On November 8, 2002, Tradeteam, a 49.9% investment in a distribution logistics joint venture of Coors Brewers Limited, agreed to distribute Interbrew's beverages in the U.K. The legal transfer of Interbrew U.K.'s assets to Tradeteam will occur November 23, 2002 and distribution will commence November 25, 2002. Under the terms of the deal, Tradeteam will provide a retail distribution service to Interbrew U.K. until at least 2010. Approximately 1,400 employees will be transferred from Interbrew U.K. to Tradeteam, along with approximately 400 vehicles and 19 operating locations.
31
ITEM 2. MANAGEMENT'S DISCUSSION AND ANALYSIS OF FINANCIAL CONDITION AND RESULTS OF OPERATIONS
INTRODUCTION
We acquired the Carling business in England and Wales from Interbrew S.A. on February 2, 2002. Since the acquisition was finalized in 2002, the operating results and financial position of the Carling business are not included in our results discussed below for the period prior to the acquisition. This acquisition had a significant impact on our future operating results and financial condition. The Carling business, which was subsequently renamed Coors Brewers Limited, generated sales volume of approximately 9 million barrels in 2001. Since 1995, the business has, on average, grown its volumes of owned and licensed brands by 1.9% per year, despite an overall decline in the U.K. beer market over the same period. This acquisition was funded through cash and third-party debt as reflected in our consolidated balance sheet. The borrowings will have a significant impact on our capitalization, interest coverage and cash flow trends. See further discussion of this impact in the Liquidity section below.
CRITICAL ACCOUNTING POLICIES
Our discussions and analysis of financial condition and results of operations are based upon our consolidated financial statements, which have been prepared in accordance with accounting principles generally accepted in the United States of America. The preparation of these financial statements requires us to make estimates and judgments that affect the reported amounts of assets, liabilities, revenues and expenses, and related disclosures of contingent assets and liabilities. On an on-going basis, we evaluate the continued appropriateness of our accounting policies and estimates, including those related to customer programs and incentives, bad debts, inventories, product retrieval, investments, intangible assets, income taxes, pension and other post-retirement benefits and contingencies and litigation. We base our estimates on historical experience and on various other assumptions we believe to be reasonable under the circumstances, the results of which form the basis for making judgments about the carrying values of assets and liabilities that are not readily apparent from other sources. Actual results may differ materially from these estimates under different assumptions or conditions.

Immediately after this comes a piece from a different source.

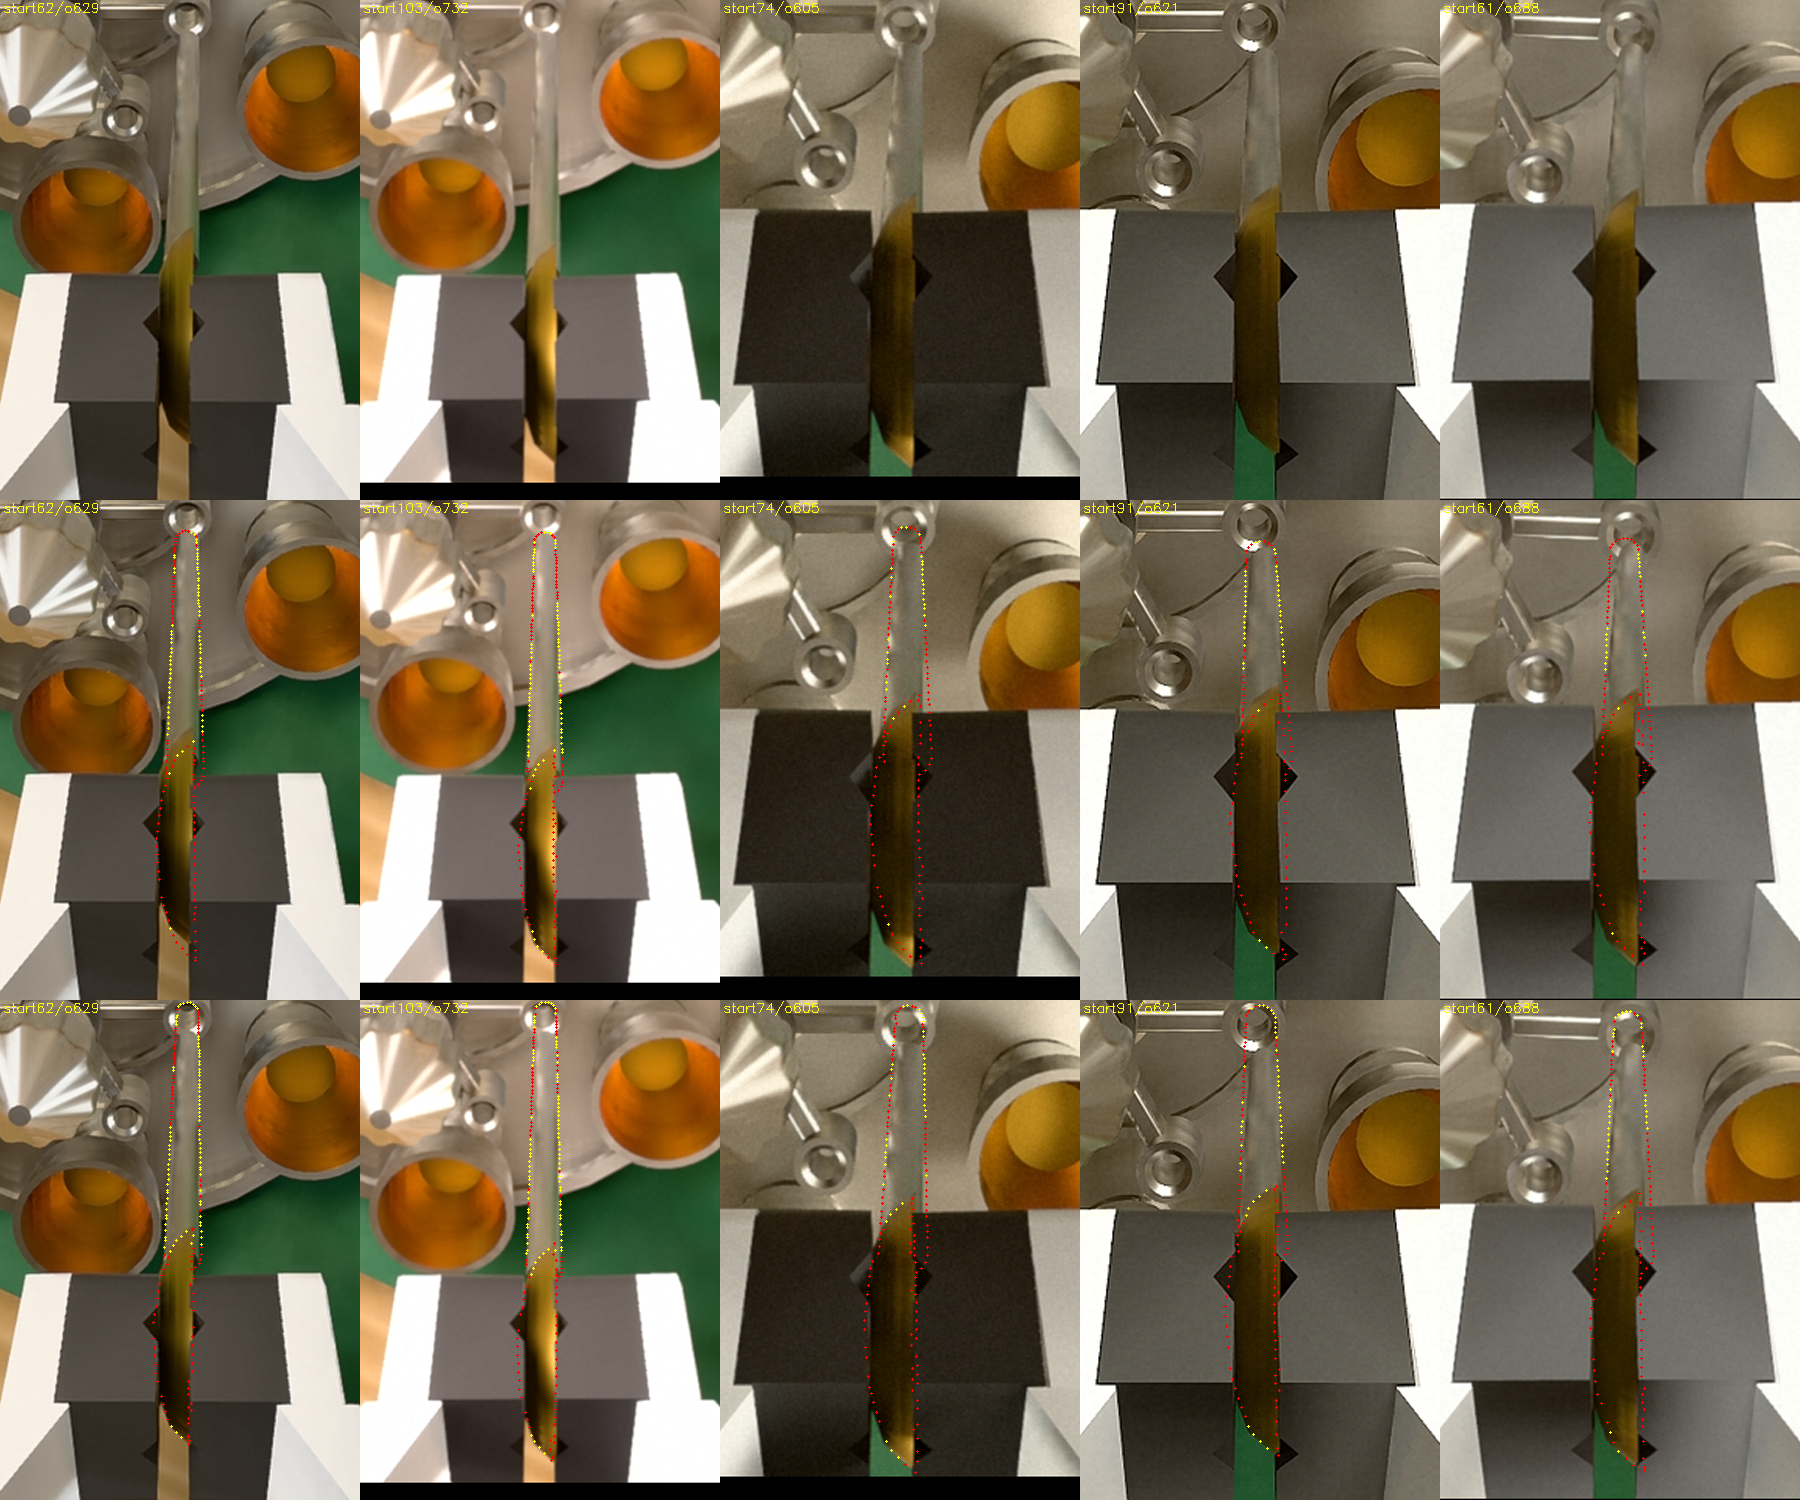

We believe the following critical accounting policies affect our more significant estimates and judgments used in the preparation of our consolidated financial statements:
Revenue recognition
Revenue is recognized when product is shipped to distributors in the Americas segment. Revenue in the Europe segment is recognized upon shipment to customers, most of whom are retailers, and includes excise taxes on beverages purchased from third parties for resale. Products that do not meet our high quality standards are retrieved and destroyed. We estimate the costs for product retrievals and record those costs in cost of goods sold in the condensed consolidated statements of income each period. We reduce revenue at the value of the original sales price at the time of retrieval for product that is returned due to quality issues.
Valuation allowance
We record a valuation allowance to reduce our deferred tax assets to the amount that is more likely than not to be realized. While we consider future taxable income and ongoing prudent and feasible tax planning strategies in assessing the need for the valuation allowance, in the event we were to determine that we would be able to realize our deferred tax assets in the future in excess of its net recorded amount, an adjustment to the deferred tax asset would increase income in the period such determination was made. Likewise, should we determine that we would not be able to realize all or part of our net deferred tax asset in the future, an adjustment to the deferred tax asset would be
32
charged to income in the period such determination was made. Reductions to the valuation allowance related to the acquisition of Coors Brewers Limited which relate to deferred taxes arising from that acquisition would decrease goodwill.
Allowance for obsolete inventory
We write down our inventory for estimated obsolescence or unmarketable inventory equal to the difference between the cost of inventory and the estimated market value based upon assumptions about historic usage, future demand and market conditions. If actual market conditions are less favorable than those projected by management, additional inventory write-downs may be required.
Reserves for insurance deductibles
We carry deductibles for workers' compensation, automobile and general liability claims up to a maximum amount per claim. The undiscounted estimated liability is accrued based on an actuarial determination. This determination is impacted by assumptions made and actual experience.
Contingencies, environmental and litigation reserves
When we determine that it is probable that a liability for environmental matters or other legal actions has been incurred and the amount of the loss is reasonably estimable, an estimate of the future costs are recorded as a liability in the financial statements. Costs that extend the life, increase the capacity or improve the safety or efficiency of company-owned assets or are incurred to mitigate or prevent future environmental contamination may be capitalized. Other environmental costs are expensed when incurred.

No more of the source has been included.